Les écrivains, eux, fonctionnent tout autrement. «Ils ressentent un immense plaisir à brasser des idées neuves, une véritable joie à se plonger corps et âme dans l'innovation. Ils ne se soucient pas une seconde du fruit qui résultera de ce travail, ni même d'un éventuel deadline, car tout ce qui les intéresse, c'est le bonheur qu'ils ressentent dans le moment présent», disent Scott Barry Kaufman et Carolyn Gregoire.

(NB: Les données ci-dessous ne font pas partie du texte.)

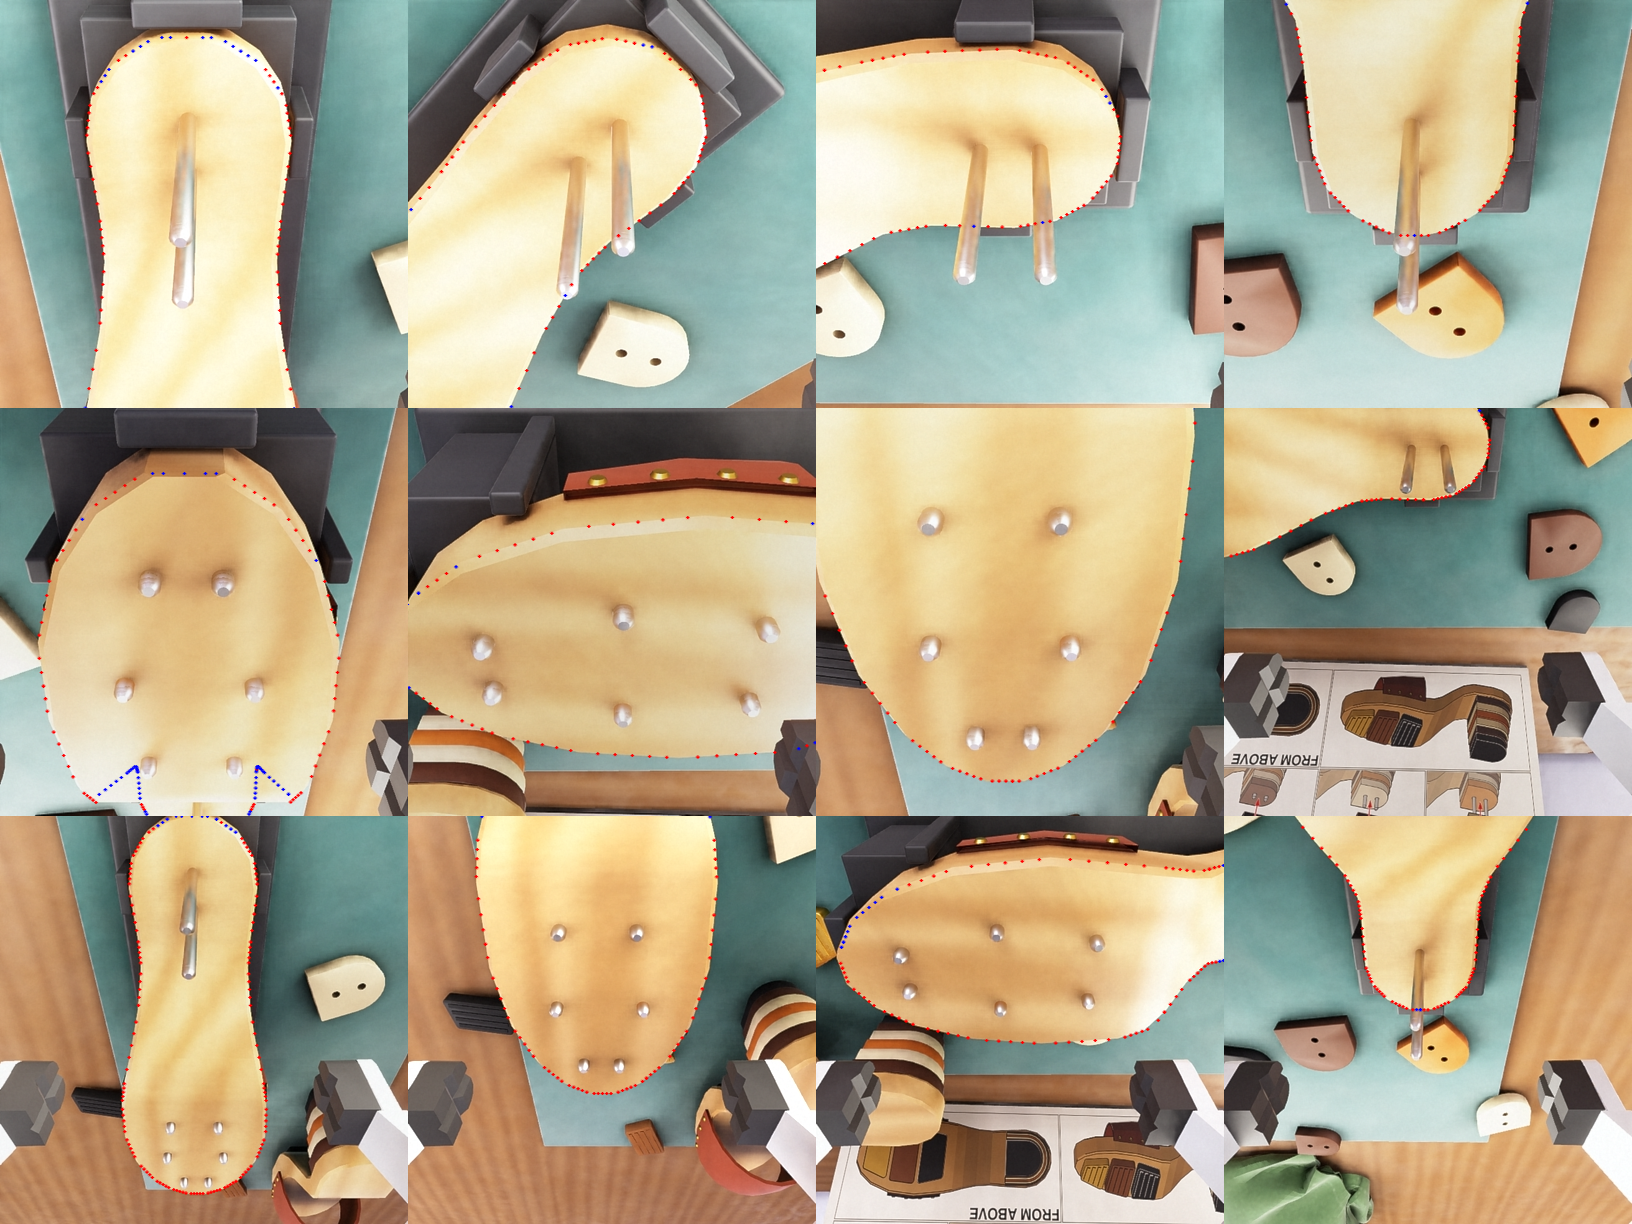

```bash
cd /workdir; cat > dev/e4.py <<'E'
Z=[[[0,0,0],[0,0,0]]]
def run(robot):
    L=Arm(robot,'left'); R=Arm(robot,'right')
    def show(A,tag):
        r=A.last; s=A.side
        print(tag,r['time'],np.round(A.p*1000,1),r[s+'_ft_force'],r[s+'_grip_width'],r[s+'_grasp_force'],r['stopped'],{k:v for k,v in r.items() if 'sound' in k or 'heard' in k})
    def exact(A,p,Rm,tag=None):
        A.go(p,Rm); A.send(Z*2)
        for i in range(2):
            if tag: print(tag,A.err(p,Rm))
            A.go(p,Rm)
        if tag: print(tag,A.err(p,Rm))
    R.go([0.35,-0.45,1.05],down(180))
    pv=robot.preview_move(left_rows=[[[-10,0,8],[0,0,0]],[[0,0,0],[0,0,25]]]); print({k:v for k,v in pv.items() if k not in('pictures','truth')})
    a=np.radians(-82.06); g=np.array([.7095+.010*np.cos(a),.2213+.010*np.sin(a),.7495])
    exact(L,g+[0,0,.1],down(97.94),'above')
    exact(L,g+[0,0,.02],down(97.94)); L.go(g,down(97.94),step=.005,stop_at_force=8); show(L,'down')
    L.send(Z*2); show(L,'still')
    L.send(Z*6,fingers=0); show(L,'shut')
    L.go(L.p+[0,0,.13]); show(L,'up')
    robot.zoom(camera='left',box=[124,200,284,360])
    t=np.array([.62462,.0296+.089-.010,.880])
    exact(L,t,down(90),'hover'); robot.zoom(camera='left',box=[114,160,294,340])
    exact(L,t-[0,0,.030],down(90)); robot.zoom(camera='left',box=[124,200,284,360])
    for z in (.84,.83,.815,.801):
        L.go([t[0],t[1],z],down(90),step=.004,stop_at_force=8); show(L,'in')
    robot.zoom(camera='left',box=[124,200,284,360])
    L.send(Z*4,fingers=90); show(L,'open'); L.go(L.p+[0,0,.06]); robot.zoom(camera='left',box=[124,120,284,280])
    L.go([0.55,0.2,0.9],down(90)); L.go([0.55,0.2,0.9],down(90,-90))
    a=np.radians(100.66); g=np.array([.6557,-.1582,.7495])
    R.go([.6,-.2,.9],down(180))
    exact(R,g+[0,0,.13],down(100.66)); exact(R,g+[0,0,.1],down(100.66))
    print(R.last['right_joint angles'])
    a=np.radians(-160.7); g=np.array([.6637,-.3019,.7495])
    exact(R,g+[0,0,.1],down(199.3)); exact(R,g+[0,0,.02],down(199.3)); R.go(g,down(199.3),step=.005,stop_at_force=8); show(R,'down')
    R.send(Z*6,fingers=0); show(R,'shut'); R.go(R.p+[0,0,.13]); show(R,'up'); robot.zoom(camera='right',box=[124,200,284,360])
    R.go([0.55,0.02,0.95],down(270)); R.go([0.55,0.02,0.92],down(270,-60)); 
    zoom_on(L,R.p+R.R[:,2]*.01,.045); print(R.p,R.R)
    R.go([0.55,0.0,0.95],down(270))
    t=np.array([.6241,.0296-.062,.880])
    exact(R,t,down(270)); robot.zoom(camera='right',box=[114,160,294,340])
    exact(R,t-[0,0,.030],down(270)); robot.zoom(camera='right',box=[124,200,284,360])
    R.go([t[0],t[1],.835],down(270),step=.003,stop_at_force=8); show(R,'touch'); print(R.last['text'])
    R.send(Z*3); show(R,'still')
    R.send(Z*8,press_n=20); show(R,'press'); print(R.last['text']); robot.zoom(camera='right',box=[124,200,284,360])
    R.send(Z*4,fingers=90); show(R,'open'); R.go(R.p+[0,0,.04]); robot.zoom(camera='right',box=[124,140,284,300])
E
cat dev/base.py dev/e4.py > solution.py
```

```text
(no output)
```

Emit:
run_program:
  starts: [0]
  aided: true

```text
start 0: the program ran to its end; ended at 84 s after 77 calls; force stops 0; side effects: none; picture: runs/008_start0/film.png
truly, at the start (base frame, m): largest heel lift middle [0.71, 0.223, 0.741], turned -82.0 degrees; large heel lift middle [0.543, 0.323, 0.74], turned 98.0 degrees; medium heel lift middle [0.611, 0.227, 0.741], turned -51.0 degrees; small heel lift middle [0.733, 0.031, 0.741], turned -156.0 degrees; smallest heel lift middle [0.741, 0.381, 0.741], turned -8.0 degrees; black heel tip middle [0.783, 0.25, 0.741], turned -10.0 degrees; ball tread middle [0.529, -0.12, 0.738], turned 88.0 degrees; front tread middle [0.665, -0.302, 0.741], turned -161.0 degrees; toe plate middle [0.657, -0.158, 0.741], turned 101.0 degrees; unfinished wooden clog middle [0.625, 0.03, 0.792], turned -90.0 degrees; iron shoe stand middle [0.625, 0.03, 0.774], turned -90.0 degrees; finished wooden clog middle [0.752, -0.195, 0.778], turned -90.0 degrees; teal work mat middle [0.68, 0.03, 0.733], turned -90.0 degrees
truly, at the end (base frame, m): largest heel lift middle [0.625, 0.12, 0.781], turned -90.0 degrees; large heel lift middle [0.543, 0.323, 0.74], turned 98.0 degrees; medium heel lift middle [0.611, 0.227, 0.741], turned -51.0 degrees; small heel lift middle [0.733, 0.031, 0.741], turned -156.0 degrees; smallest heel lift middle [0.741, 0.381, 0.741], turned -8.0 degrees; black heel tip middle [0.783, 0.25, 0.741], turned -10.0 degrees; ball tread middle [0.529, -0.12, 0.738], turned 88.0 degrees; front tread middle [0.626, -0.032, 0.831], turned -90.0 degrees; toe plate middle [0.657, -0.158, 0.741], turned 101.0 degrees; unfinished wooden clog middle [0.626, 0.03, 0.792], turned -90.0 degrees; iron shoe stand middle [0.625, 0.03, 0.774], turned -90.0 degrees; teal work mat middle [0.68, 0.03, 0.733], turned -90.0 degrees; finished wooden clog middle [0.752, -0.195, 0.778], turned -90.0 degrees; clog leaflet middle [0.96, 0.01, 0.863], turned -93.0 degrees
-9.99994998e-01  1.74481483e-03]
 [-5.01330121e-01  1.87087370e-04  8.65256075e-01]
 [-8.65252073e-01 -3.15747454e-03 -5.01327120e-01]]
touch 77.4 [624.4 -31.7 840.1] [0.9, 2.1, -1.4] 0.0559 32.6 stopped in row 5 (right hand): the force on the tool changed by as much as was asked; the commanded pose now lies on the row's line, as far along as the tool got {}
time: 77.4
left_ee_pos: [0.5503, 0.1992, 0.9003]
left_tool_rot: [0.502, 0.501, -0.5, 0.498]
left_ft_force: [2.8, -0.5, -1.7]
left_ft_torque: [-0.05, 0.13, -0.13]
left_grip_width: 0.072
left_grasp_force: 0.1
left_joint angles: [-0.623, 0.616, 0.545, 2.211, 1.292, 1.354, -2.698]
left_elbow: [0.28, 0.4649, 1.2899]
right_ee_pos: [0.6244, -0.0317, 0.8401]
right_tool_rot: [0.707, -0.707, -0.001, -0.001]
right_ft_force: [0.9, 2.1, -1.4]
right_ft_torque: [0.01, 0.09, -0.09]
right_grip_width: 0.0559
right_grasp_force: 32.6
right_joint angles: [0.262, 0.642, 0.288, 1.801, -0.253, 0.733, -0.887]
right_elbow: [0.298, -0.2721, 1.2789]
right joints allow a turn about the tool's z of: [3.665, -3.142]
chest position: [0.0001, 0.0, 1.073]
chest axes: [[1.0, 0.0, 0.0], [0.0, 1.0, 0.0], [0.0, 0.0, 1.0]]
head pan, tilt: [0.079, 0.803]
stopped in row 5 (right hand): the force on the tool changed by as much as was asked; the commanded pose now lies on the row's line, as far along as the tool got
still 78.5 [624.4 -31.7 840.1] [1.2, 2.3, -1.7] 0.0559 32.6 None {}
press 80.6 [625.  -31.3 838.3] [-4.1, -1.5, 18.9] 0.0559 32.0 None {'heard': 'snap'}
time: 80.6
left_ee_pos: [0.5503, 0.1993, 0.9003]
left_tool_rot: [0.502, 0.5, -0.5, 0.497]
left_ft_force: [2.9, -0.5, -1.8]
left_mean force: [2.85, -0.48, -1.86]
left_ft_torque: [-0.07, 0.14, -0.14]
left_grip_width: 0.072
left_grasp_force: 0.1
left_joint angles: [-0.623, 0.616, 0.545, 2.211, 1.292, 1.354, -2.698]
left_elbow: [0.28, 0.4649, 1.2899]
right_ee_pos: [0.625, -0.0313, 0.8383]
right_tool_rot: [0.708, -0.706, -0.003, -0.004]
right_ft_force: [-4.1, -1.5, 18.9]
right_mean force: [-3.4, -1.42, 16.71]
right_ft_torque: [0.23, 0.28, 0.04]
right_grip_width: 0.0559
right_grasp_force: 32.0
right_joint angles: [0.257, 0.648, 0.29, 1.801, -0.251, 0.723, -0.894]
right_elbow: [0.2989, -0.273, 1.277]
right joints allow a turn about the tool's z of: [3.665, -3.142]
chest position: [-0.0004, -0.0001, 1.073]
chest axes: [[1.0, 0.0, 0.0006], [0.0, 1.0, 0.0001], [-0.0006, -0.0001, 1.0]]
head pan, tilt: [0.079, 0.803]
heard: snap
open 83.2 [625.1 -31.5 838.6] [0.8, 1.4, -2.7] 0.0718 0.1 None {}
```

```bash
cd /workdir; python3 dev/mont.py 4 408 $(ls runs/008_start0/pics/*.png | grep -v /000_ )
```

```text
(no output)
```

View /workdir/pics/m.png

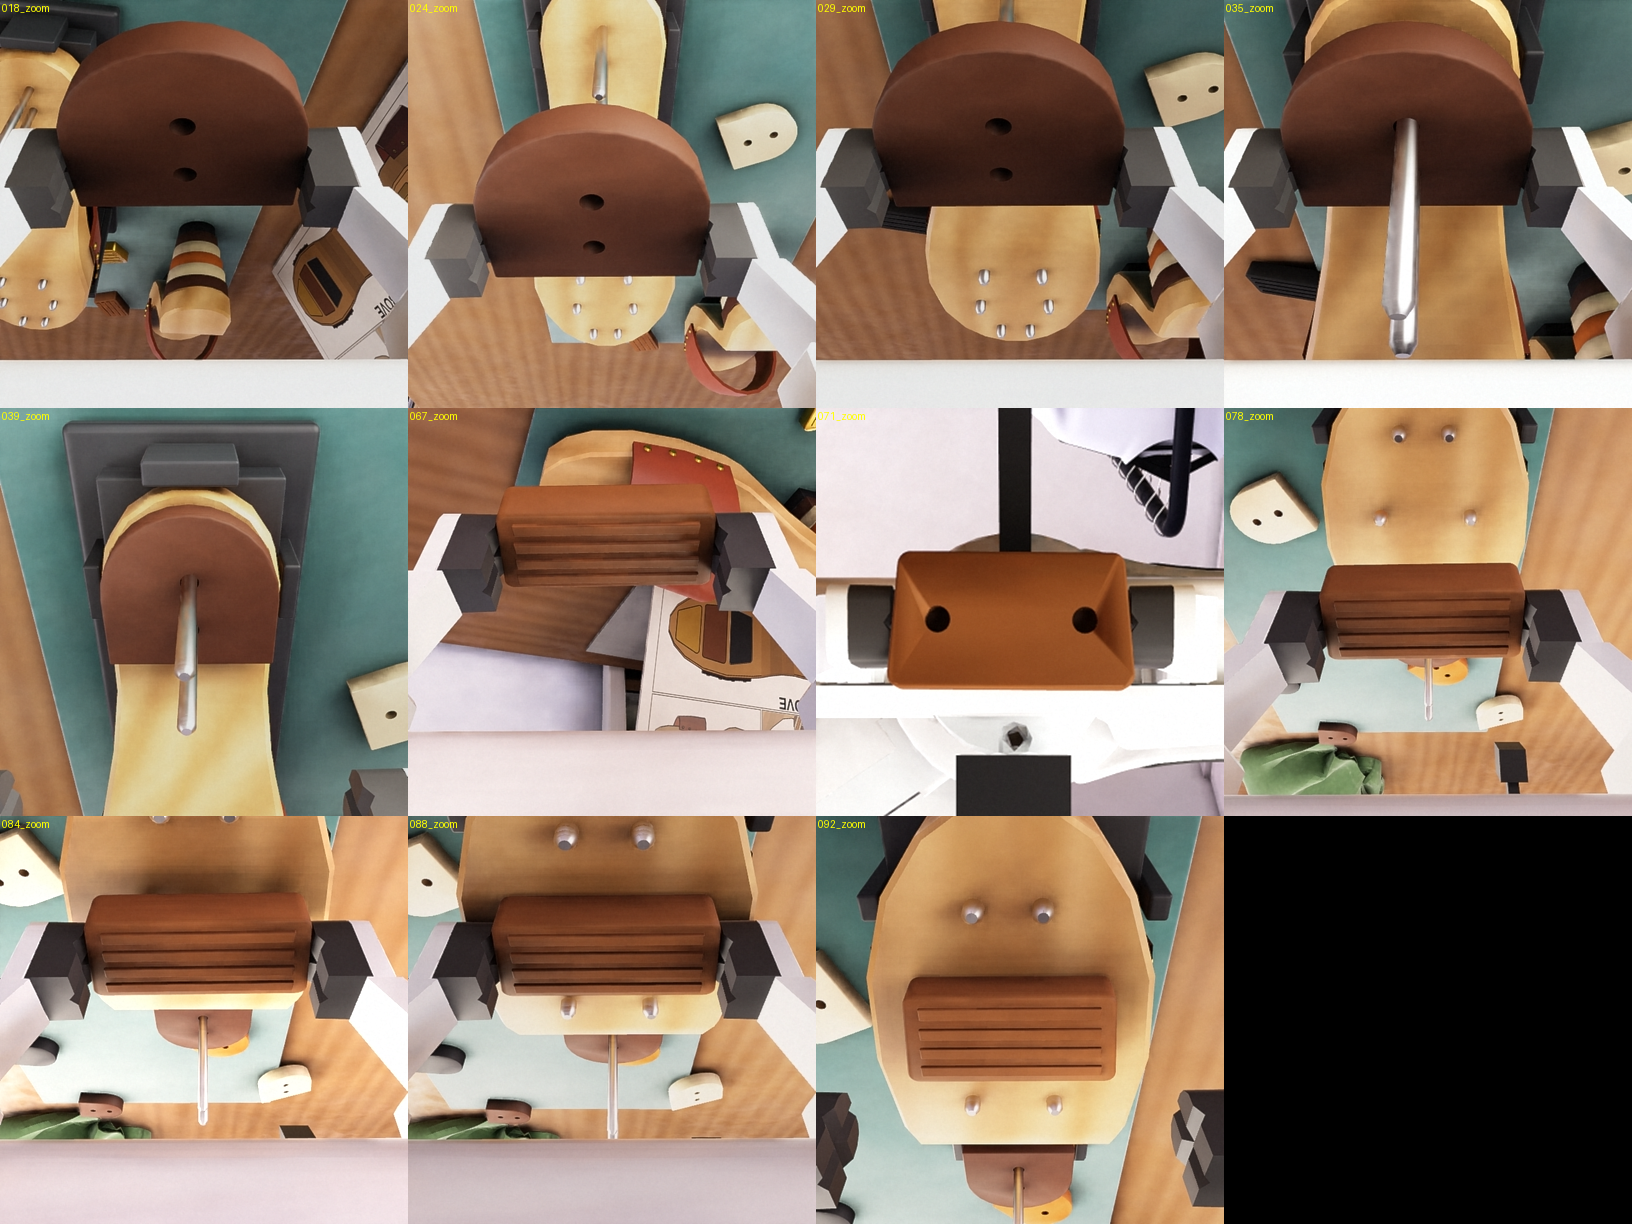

Autrement dit, la clé, c'est la béatitude au moment d'innover. C'est-à-dire l'émerveillement euphorique que l'on ressent lorsqu'on est plongé dans un travail créatif. Un émerveillement que l'on peut développer en oeuvrant, par exemple, comme le font les écrivains : en réunion de brainstorming, vous pouvez vous donner comme mission de rédiger ensemble une histoire à partir des idées émises ici et là, de recourir à ce qu'on appelle le storytelling.
> C pour Coeur
Les deux auteurs de Wired to create ont découvert que nombre de créatifs réputés étaient animés par «une passion harmonieuse». De quoi s'agit-il? D'une passion personnelle - danser, dessiner, écrire, etc. - qui permet à la personne en question de se sentir en harmonie avec elle-même. Qui lui permet, pour le dire plus simplement encore, d'éprouver un profond bien-être.
À noter qu'une passion harmonieuse n'a rien à voir avec une passion obsessionnelle. Ce point est crucial. Car, lorsqu'une passion devient une obsession, elle devient source d'anxiété, de stress, de dépression, et par suite, une béquille pour la créativité. Pourquoi? Parce qu'elle joue alors plus sur la motivation extrinsèque que la motivation intrinsèque : l'important, pour la personne qui en souffre, est davantage de briller aux yeux des autres qu'aux siens ; ce qui empêche d'innover vraiment, puisqu'elle cherche à ce moment-là à répondre aux attentes des autres au lieu de tenter de se dépasser.
Autrement dit, il est vital d'écouter votre coeur lorsque vous vous mettez à brasser des idées neuves. De viser ainsi l'harmonie avec l'être que vous êtes, et surtout pas de tenter de satisfaire les desideratas d'autrui : si vous voulez innover, faites-le pour vous épater vous-même, et surtout pas pour épater la galerie (et encore moins votre boss!).
Voilà. Le nouvel ABC de la créativité, issu de la compilation des dernières avancées scientifiques en matière de créativité, tient en trois mots : Appétence - Béatitude - Coeur. Recourez-y autant que possible, et vous verrez votre propre créativité prendre un tout nouveau jour, que vous ne soupçonnez peut-être même pas.
En passant, le penseur américain Elbert Green Hubbard disait : «Une idée qui n'est pas dangereuse ne vaut pas la peine d'être appelée idée».